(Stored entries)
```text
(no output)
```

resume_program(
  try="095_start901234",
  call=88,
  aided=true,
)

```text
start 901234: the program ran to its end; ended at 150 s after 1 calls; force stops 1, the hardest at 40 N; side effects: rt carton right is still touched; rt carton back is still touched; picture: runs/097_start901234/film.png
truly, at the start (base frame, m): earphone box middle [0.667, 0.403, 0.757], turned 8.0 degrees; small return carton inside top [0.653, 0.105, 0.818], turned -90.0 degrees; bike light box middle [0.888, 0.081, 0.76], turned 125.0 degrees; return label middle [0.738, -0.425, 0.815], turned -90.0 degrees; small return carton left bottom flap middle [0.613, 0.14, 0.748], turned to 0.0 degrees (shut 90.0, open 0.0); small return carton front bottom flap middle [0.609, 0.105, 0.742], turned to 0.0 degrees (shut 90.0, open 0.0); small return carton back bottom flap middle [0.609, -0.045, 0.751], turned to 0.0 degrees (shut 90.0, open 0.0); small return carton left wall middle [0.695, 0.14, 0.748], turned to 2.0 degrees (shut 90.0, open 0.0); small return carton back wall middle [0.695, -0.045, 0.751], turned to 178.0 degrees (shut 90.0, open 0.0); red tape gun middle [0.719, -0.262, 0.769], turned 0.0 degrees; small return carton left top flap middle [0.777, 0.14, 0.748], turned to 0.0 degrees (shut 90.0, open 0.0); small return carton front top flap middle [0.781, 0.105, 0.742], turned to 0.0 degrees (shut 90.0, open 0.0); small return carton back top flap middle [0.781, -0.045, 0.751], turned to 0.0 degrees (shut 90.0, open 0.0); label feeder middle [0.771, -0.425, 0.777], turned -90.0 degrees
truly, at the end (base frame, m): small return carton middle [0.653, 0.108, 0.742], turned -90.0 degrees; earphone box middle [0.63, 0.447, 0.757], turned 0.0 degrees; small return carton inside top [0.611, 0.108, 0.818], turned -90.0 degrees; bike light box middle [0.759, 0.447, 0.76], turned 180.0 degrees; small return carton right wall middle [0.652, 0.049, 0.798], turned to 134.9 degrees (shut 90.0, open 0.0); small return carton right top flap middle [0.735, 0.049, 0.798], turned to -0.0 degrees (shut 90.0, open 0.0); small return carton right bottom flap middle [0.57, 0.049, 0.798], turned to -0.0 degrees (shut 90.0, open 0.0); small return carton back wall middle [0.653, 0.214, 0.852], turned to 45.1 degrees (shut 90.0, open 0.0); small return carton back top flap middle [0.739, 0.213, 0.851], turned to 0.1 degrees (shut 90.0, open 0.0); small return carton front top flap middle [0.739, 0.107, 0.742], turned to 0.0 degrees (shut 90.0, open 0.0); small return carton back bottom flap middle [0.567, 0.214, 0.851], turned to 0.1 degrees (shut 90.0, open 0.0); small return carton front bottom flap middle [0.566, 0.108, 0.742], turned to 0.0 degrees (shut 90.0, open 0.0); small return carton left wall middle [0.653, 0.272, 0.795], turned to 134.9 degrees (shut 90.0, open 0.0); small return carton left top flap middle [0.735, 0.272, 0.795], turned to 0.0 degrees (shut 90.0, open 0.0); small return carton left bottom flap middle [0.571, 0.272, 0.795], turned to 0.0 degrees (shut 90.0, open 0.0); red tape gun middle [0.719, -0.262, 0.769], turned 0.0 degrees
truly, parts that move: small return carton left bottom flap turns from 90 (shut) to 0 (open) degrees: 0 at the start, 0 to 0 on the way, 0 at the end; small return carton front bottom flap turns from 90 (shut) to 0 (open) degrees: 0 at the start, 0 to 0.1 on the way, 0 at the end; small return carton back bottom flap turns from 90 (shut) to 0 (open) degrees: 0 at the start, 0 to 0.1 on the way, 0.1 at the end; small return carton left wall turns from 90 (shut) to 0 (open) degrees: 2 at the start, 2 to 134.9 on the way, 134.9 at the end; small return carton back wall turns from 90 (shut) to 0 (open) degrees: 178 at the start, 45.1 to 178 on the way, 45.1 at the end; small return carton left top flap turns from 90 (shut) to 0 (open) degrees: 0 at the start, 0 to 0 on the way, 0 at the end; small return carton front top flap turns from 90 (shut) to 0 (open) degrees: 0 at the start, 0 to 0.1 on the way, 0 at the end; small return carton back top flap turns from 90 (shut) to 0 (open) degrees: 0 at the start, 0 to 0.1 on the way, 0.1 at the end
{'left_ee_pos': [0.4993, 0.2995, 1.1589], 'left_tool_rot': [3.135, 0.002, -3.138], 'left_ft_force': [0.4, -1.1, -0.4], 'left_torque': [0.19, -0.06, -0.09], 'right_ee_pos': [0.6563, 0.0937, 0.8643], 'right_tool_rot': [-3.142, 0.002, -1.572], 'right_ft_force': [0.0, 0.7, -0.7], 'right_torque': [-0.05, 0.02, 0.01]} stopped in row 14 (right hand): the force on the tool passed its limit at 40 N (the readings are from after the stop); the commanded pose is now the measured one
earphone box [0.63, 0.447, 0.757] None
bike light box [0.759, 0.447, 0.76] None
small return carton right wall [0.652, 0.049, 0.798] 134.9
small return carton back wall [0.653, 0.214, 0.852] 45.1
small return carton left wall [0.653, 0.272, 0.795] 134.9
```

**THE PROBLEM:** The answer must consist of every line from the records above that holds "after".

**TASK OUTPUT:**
start 901234: the program ran to its end; ended at 150 s after 1 calls; force stops 1, the hardest at 40 N; side effects: rt carton right is still touched; rt carton back is still touched; picture: runs/097_start901234/film.png
{'left_ee_pos': [0.4993, 0.2995, 1.1589], 'left_tool_rot': [3.135, 0.002, -3.138], 'left_ft_force': [0.4, -1.1, -0.4], 'left_torque': [0.19, -0.06, -0.09], 'right_ee_pos': [0.6563, 0.0937, 0.8643], 'right_tool_rot': [-3.142, 0.002, -1.572], 'right_ft_force': [0.0, 0.7, -0.7], 'right_torque': [-0.05, 0.02, 0.01]} stopped in row 14 (right hand): the force on the tool passed its limit at 40 N (the readings are from after the stop); the commanded pose is now the measured one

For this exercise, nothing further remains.